Morungaba no tiene Dios ni corazón, por eso le cae tan bien al diablo. Doca lo odia con todas sus fuerzas. Es uno de los guardias más antiguos de la plaza y apenas nos ve se nos acerca rápidamente, ansioso de golpearnos, insultarnos y corremos de ahí. Doca habla de él con rabia y amargura. Se acuerda de momentos horribles. De amigas que Morungaba golpeó o ayudó a encarcelar. Por primera vez oí hablar de la Institución para menores y me estremecí. Por la forma como ellas hablan, es un lugar muy feo.
Cierta vez Morungaba tomó nuestro carrito y le dio una bofetada tan fuerte a Santiña que uno de sus dientes voló. Maldad, pura maldad. Tan sólo maldad. Doca quería llorar. Yo veía que ella quería llorar, cómo luchaba para no llorar. No lloró. En otra ocasión, pateó a Pereba sólo porque estaba pegada a una ventana de la panadería.
—¿Estás pensando tonterías, no, niña?
A mí me jaló la oreja. Quemó el carrito de Lili Feiúra y mandó a Lili a la Institución. Ella jamás volvió a la plaza después de aquel día. Ayer golpeó a Doca en la cara y ella le escupió. Él la agarró por los cabellos y la golpeó más, la golpeó tanto que sus compañeros le arrebataron a Doca de las manos y la llevaron al hospital.
Pegador se enteró de eso.
Doca se quedó dos días completos en el hospital. Llegamos a pensar que iba a morir. Santiña nos enseñó a rezar: Padre nuestro, que estás en los cielos, santificado sea tu nombre…
Al tercer día, Pegador apareció. En la noche me entregó una gorra de policía. Había algo desagradable en sus ojos.
—Dale eso a Doca y dile que él ya no va a molestar a nadie más.
Él era Morungaba. La gorra era de Morungaba.

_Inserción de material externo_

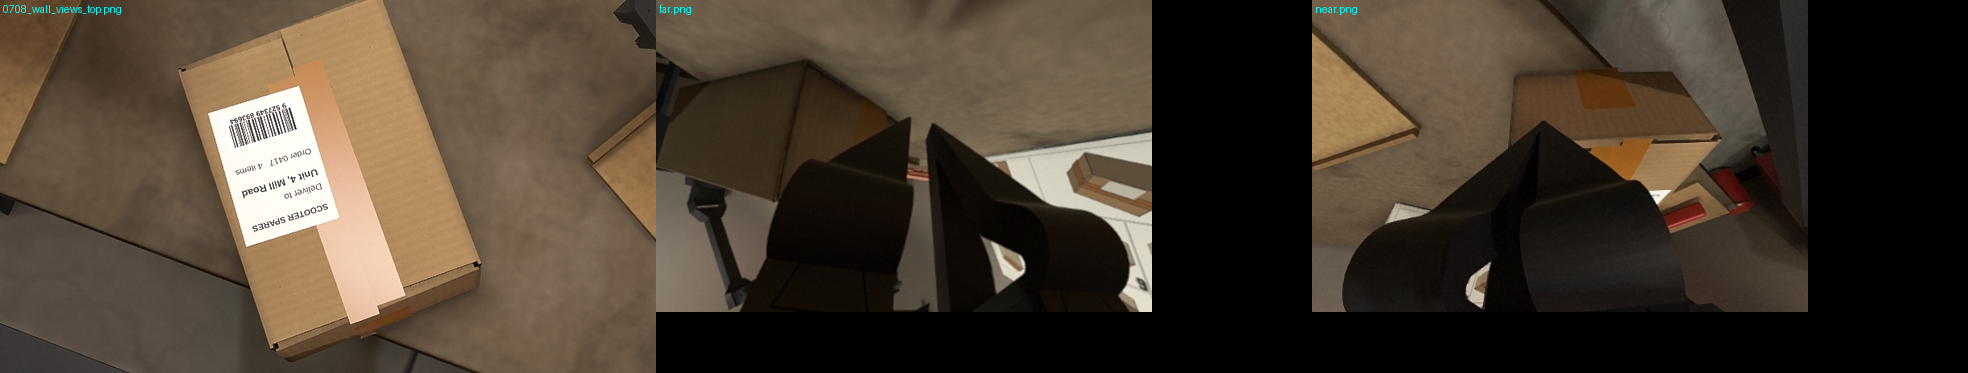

Jamás volvimos a ver a Morungaba. Después de aquel día, no puedo ver a Pegador porque empiezo a temblar. Me da miedo. Mucho miedo.
Navidad.
La ciudad toda adornada. Todavía no sé bien lo que es Navidad, pero no me gusta, no me gusta toda aquella gente feliz caminando para allá y para acá, cargada de paquetes. Doca no hace caso. Ella sólo piensa en el cartón que va a sobrar para que vendamos después de Navidad. Pues sí, Navidad es una cosa tonta de verdad. ¿A quién le gustan los regalos?
Me gustaría que me dieran un regalo de Navidad.
Mamá.
Pegador llegó con los brazos llenos de cosas para alegrar nuestra Navidad. Comida, comida cara, de aquellas que uno se come con los ojos en las vitrinas y se le hace a uno agua la boca, sintiéndose lleno nada más de verlas. Nadie preguntó de donde había venido todo aquello. ¿Para qué? Ya lo sabíamos. Bastaba mirar su revólver.
Fue en Navidad que Pegador le dio el primer beso a Doca. Pero en aquel momento nadie se dio cuenta. Sólo yo. Me moría de celos. No por Pegador. Sino de ella. Algo en el aire me decía que iba a perder a Doca.